The title of 'Marquess of Westerlo' was recognized by King William I of the Netherlands in 1823 and will be inherited by his eldest son:
- Count Henri de Merode-Westerloo (1782–1847) ninth Marquess of Westerlo
x Louise de Thesan d'Espendaillan (1787–1862). To their son:
- Count Charles-Antoine-Ghislain de Merode-Westerloo (1824–1892) tenth Marquess of Westerlo, and elected burgomaster of Westerlo (1879–1892).
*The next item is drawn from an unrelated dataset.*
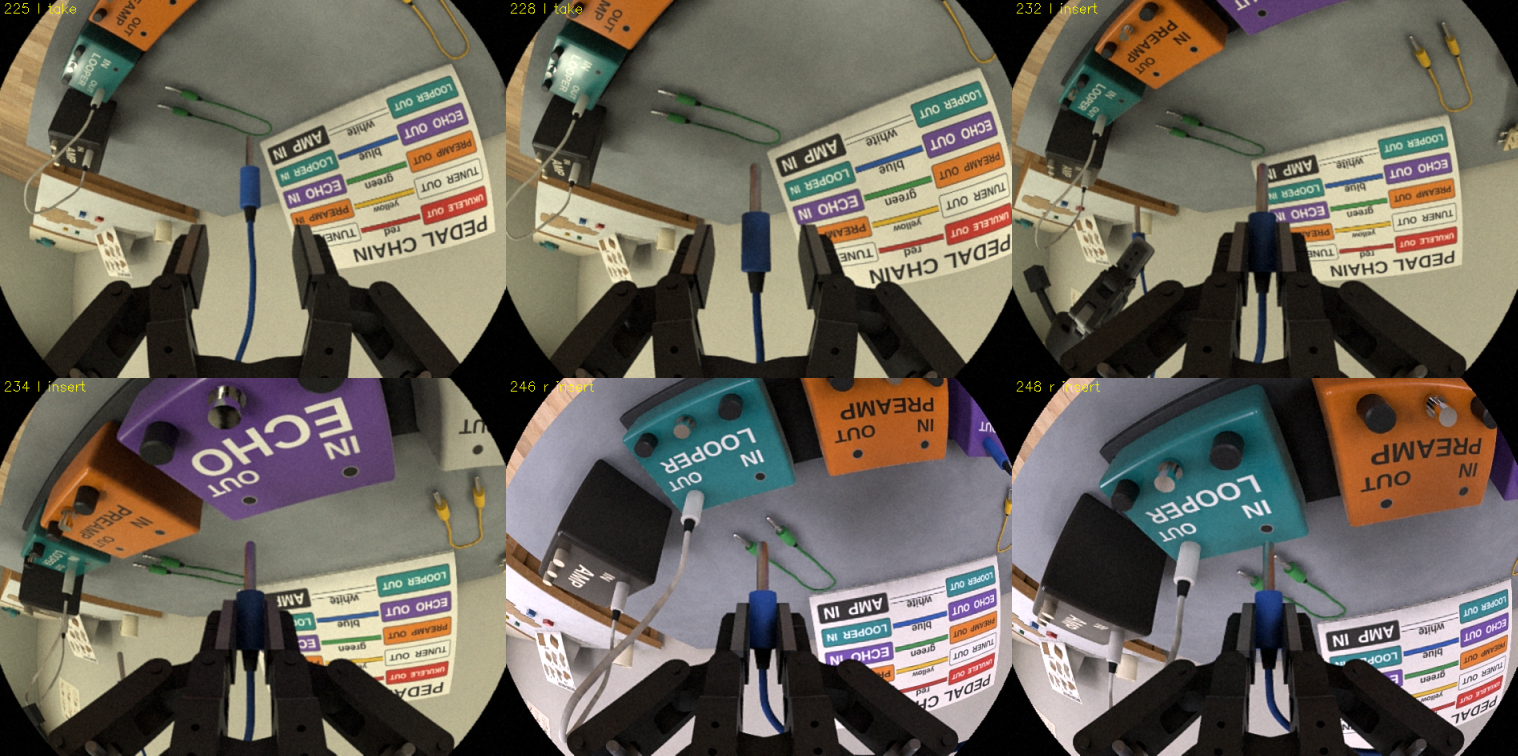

x Marie-Nicolette, princesse d'Arenberg (1830–1905). To their son:
- Count Henri de Merode-Westerloo (1856–1908) eleventh Marquess of Westerlo, and elected burgomaster of Westerlo (1892–1908).
x Nathalie, princesse de Croÿ-Dülmen (1863–1957). To their son:
- Prince Charles de Merode-Westerloo (1887–1977) twelfth Marquess of Westerlo, and elected burgomaster of Westerlo (1913–1946).
x Marguerite–Marie de Laguiche (1895–1988). The couple had no children but adopted:
- Prince Albert de Merode (1915–1958) from the cadet branch of Félix de Merode (which on extinction of the branch of Henri de Merode would become the senior branch). His heirs inherited the estates in and around Westerlo, and the Castle of Merode in Langerwehe (Germany) and the 'Hôtel de Merode' in Brussels. The titles of Marquess of Westerlo, Prince of Grimbergen and Prince of Rubempré, as well as the status of head of the family passed to the senior male member of the branch of Félix de Mérode:
- Prince Xavier de Merode (1910–1980) thirteenth Marquess of Westerlo, and elected burgomaster of Lanaken.
x Elisabeth Alvar de Biaudos de Castéja. To their son:
- Prince Charles-Guillaume de Merode (born 1940) fourteenth and current Marquess of Westerlo.
x Princesse Hedwige de Ligne de la Tremoille. His heir apparent as Marquess of Westerlo is his eldest son, Prince Frédéric de Merode (born 1969).